While trans women face a plethora of ill-fitting choices, trans men face a dearth of options. Schultz said that there is a lack of shops catering to transmasculine people. Many trans men are forced to shop in the children’s section, leading to clothing choices that are often seen as unprofessional. Another area that provides a hurdle is chest binders, a very specific piece of attire often used prior to medical intervention.
“The main issue I’ve had with buying binders is, again, in the advertising. They’re often advertised as being for cis men as shapewear or for cis women as ‘butch’ or ‘tomboy’ clothes,” Albright said. “Not to say that cis people can’t or shouldn’t be interested in owning a binder for any reason, but it is kind of alienating to see one of the few things that are actually made for you being advertised to anyone but you.”
Albright currently uses a compression sports bra to fulfill that purpose. He said that sizing can be tricky since measurements must be taken in inches. A soft tape measure is the best way to get those measurements down.
The DIY Scene
Barker’s particular challenge is height.
“When it comes to body sizes, I’m six feet tall. It’s tough to find women’s sizes, generally, and also, oftentimes if I do, my shoulders will be a little bit big or I’ll be more tall than expected. It’s a funny combination. By and large, when you find larger sizes of clothing, they’ll fit me in one way or another. I’ll be comfy in the waist here, but it’ll be baggy in places that look unfortunate.”
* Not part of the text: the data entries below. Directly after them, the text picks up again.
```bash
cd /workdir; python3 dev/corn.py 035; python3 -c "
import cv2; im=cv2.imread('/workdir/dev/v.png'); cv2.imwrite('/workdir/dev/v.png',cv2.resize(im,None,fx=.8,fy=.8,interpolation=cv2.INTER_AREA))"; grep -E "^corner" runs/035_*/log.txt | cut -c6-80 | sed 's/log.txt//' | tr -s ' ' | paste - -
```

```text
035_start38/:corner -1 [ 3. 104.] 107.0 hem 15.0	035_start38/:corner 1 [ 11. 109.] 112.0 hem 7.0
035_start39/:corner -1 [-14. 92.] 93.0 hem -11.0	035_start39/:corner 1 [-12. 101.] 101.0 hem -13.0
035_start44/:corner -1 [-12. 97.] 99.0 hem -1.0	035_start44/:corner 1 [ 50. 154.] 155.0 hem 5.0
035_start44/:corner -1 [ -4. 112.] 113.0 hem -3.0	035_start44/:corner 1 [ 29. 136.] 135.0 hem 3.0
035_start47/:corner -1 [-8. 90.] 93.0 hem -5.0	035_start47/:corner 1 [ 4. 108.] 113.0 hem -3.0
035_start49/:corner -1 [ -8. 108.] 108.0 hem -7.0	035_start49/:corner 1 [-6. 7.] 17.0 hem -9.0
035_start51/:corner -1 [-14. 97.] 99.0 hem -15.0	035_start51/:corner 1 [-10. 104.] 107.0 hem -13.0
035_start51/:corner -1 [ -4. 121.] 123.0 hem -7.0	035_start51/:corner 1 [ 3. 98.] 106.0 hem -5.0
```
However, her search for well-fitting clothing has led her to discover queer designers. Although there is a cost premium due to the fact these are independent producers, Barker said that it’s nice to find something made for bodies like hers. She recommends Erica Williams and Maya Kern in particular.
As a former graphic designer, Barker makes her own T-shirt designs. Through a website called Threadless, she uploads her image, chooses a shirt fit and purchases the resulting product at cost. For people who know how to work tech, it’s fast, she said. The website also allows users to set up their own store. Although not everyone possesses graphic design skills, for those that do this one way to make properly fitting clothing.
The Winding Path to Gender Euphoria
While online shops and thrift stores provide ways to anonymously and cheaply experiment (while keeping return policies in mind), the importance of the transgender and nonbinary community cannot be overstated. Resources such as Marsha’s Closet, or clothing swaps, not only provide clothing but potentially introduce like-minded people willing to give guidance.
Rosenblum said that there are a lot of rules in creative expression that prevent people from being creative. Their advice? Break them.
Some people like to go slow, others like to dash their anxiety against a rock and dive right in. It’s OK to find new items in drips and drabs rather than reinvent style all at once. The important thing is to feel validated in what one wears. The end goal should be euphoria.
“Gender dysphoria is talked about a whole lot,” Mackenzie said. “I don’t need to explain that to you, but a sentiment I see barely with people providing advice to new trans folks is that nobody ever talks about gender euphoria as much—how good it feels to actually see yourself as a woman. How good it looks to see yourself and go, ‘Holy shit. I am, in fact, a cute girl.’ It’s a big deal. Even if you’re not doing it all the time, it feels good to be doing it at all.”